UrbanEye, a New York Times email newsletter, is meant to be a daily aid in deciding “what to see, eat, do and wear in New York City.” It is useful for the infrequent visitor to New York to know what he is missing when he isn’t there. Since discovering the newsletter, I’ve devoured the theater and art suggestions in particular, and made notes in my Moleskine of what to see when I make my semi-annual sojourns.
I pay no attention, however, to the “what-to-wear” pretensions of UrbanEye. Those sartorial suggestions are infrequent—and only implied within the gallery, theater, and music listings. I should have perhaps taken the hint, though, by the very fact that fashion is mentioned in the “sell line” for the email sign up, that how you present yourself, even when at leisure, is more important in New York than here. (I could have also picked up that idea from my daughter, who was home from New York for a few days during a school break recently and brushed off her mother’s offer to pay for a haircut with, “Mom, I get my hair cut in Manhattan.”)

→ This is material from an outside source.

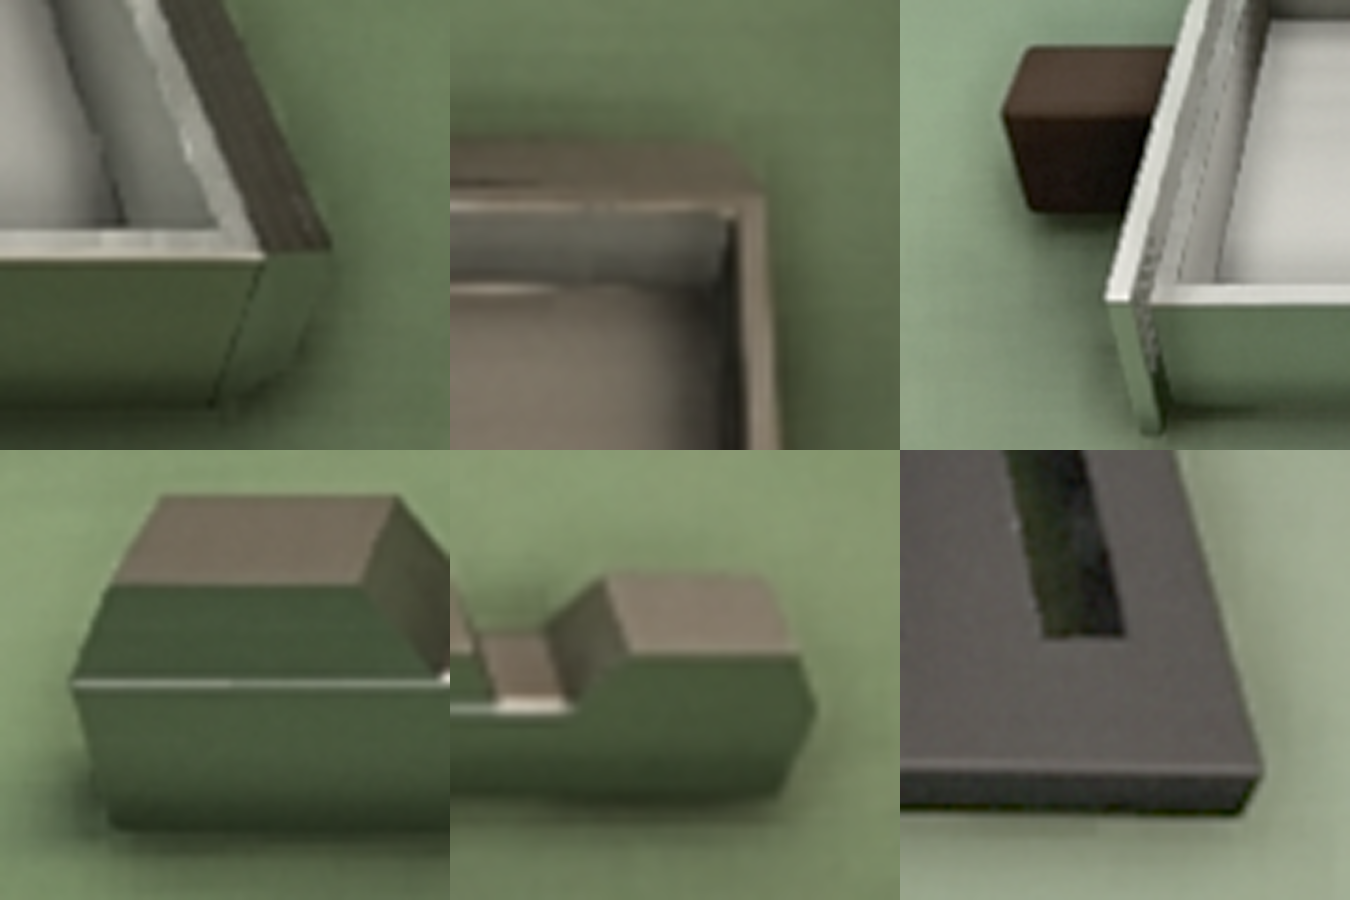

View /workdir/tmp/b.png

This insensitivity to fashion is how I ended up at the Armory Show in ill-fitting Nautica jeans from Costco and a faded hemp shirt I once bought in Duluth because I was cold and had forgotten my jacket.

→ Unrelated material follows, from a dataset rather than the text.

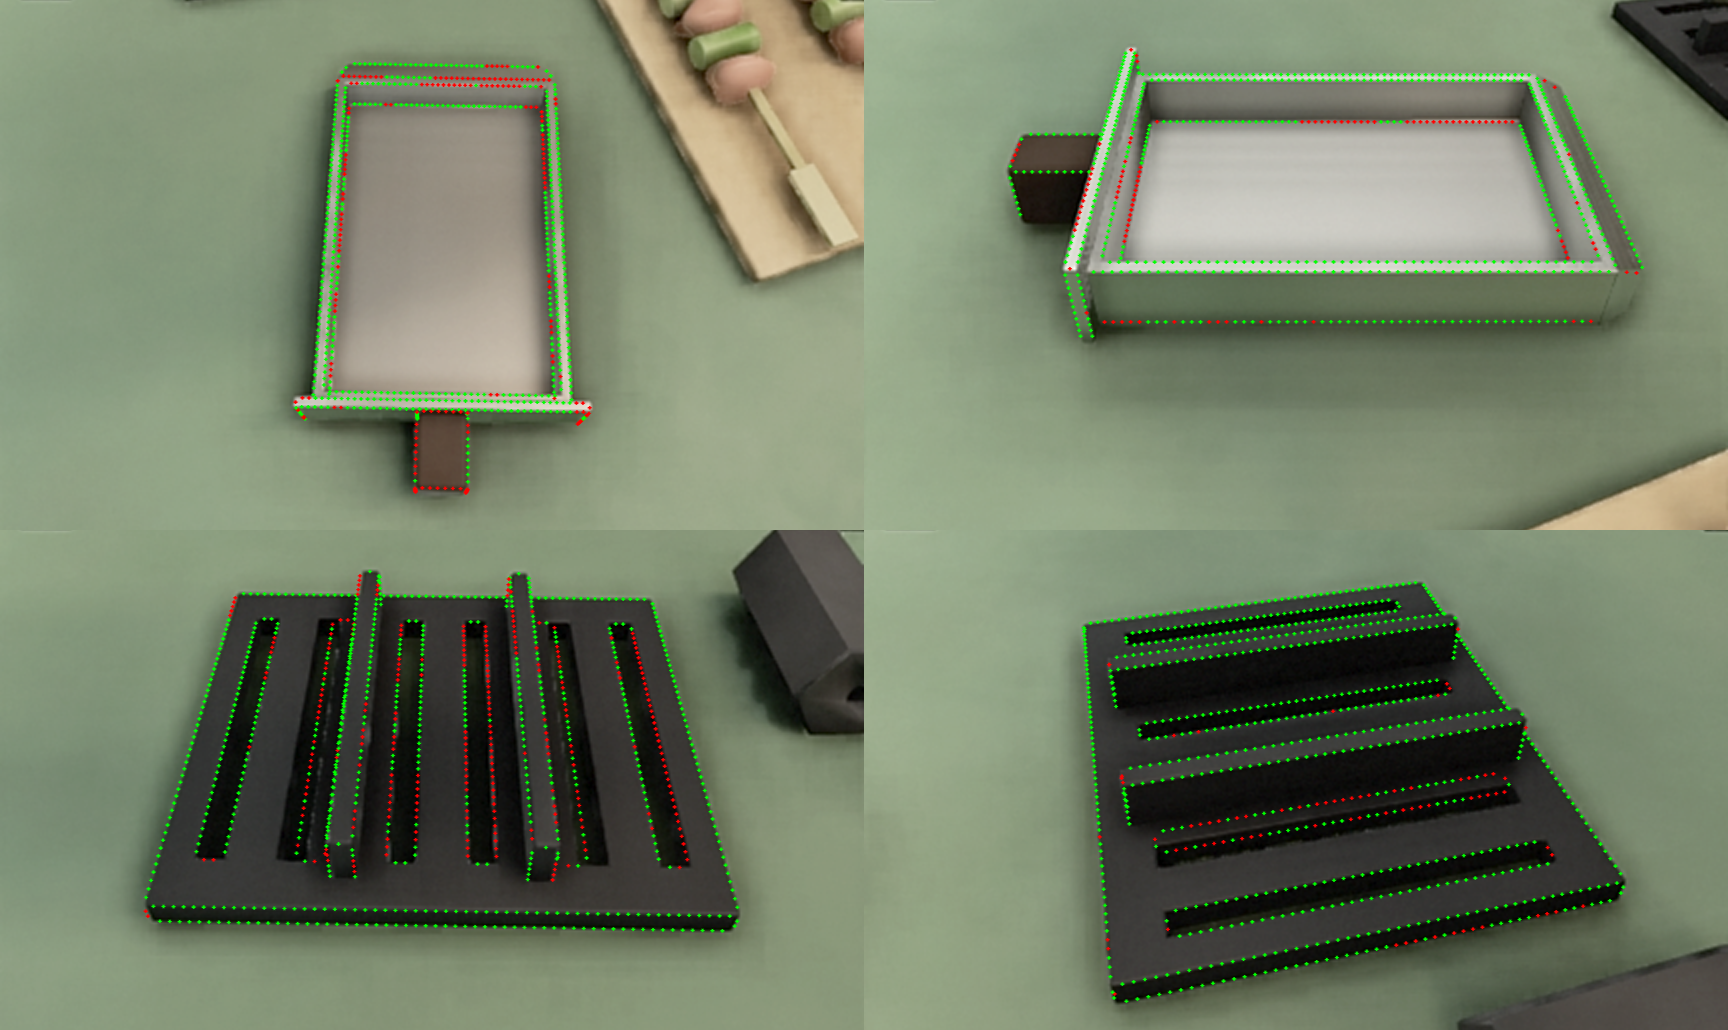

The Armory Show is an annual assemblage of art galleries from around the world. Art is flown in from Tokyo, Vienna, Berlin, Paris, London, Milan, Madrid, Tel Aviv, and San Francisco and displayed in one place for New York collectors to be led around by experts and told what to buy. (At least that’s what happens according to the Times, which ran a recent front-page story about an arriviste collector from Florida who required “introductions” to the galleries in order for them to allow her to spend a quarter-million dollars of her money.)

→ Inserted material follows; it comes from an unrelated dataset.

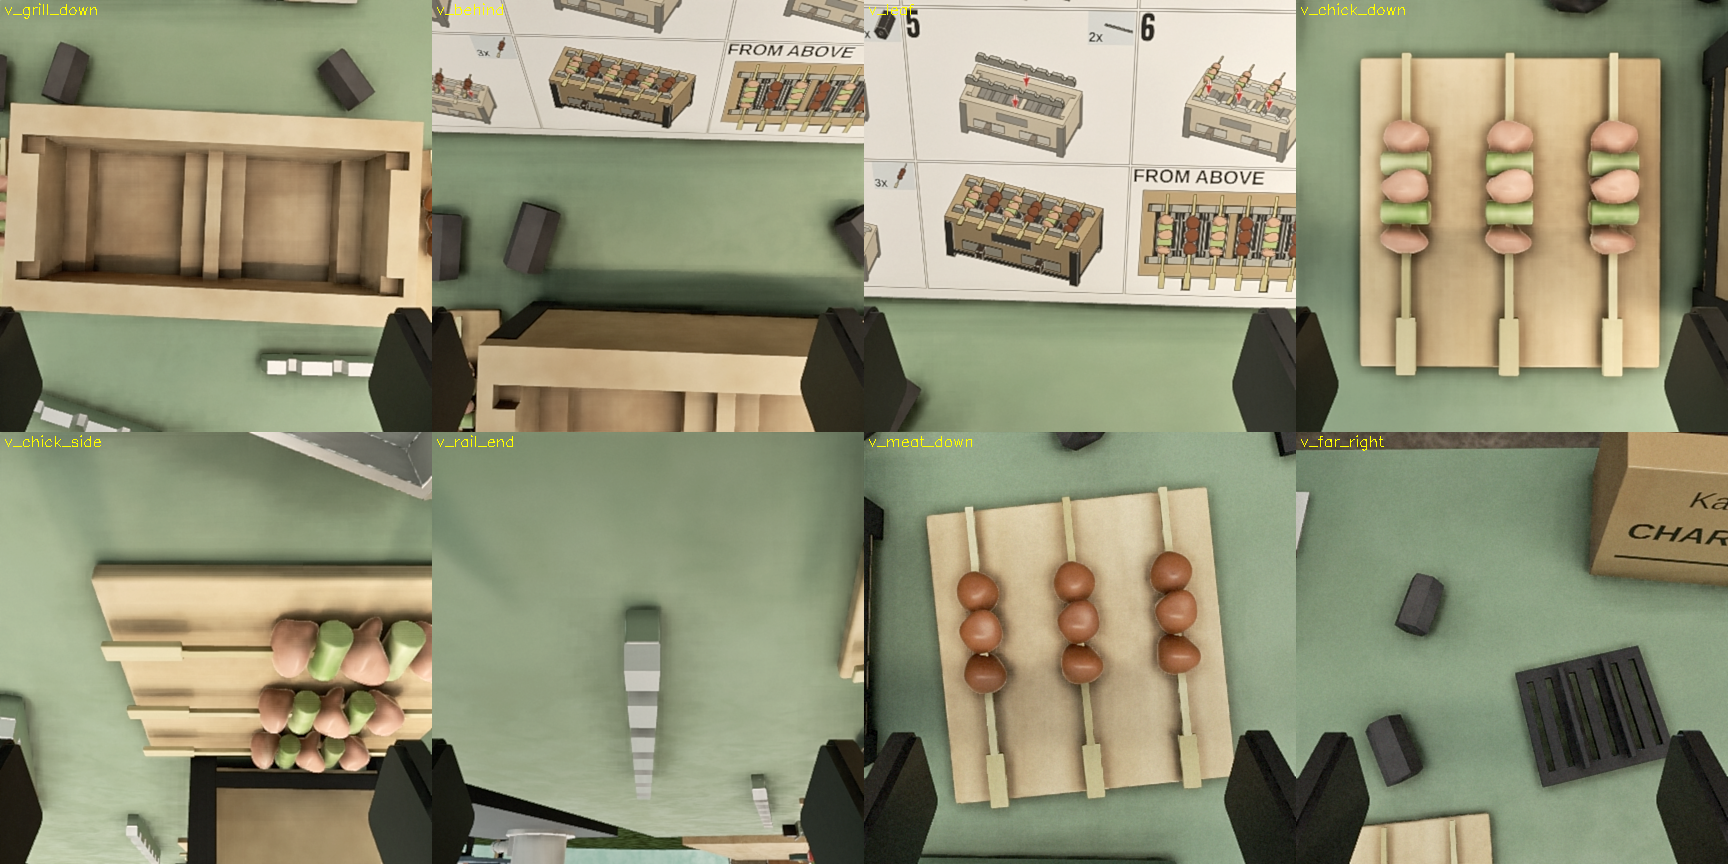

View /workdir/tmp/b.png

As I walked around the show, I realized that I was indeed dressed as if I had originally set off for a day in the swine barn at the Minnesota State Fair and had somehow gotten off at LaGuardia Airport instead of Larpenteur Avenue. As I browsed among stylish New York men in their draped Italian suits or five-hundred-dollar jeans, and the coiffed-and-coutured women on their arms, I unintentionally began to focus my gaze more on the attendees in the halls than the art on the walls. I pulled out my notebook and scrawled a reminder about my next visit: “In NY, wear BLACK jeans.” As I closed the book, I looked up and saw coming toward me an attenuated young man in pegged black jeans and a skin-tight black silk turtleneck. Setting off his wardrobe were his goatee and fringed hair—both of which had been bleached to a degree of whiteness only dreamt of by Gwen Stefani—and a set of platinum dog tags which seemed to mark him as a brand-new second lieutenant in some fey ninja army.
I opened the notebook again and added, “Put The Devil Wears Prada on Netflix list.”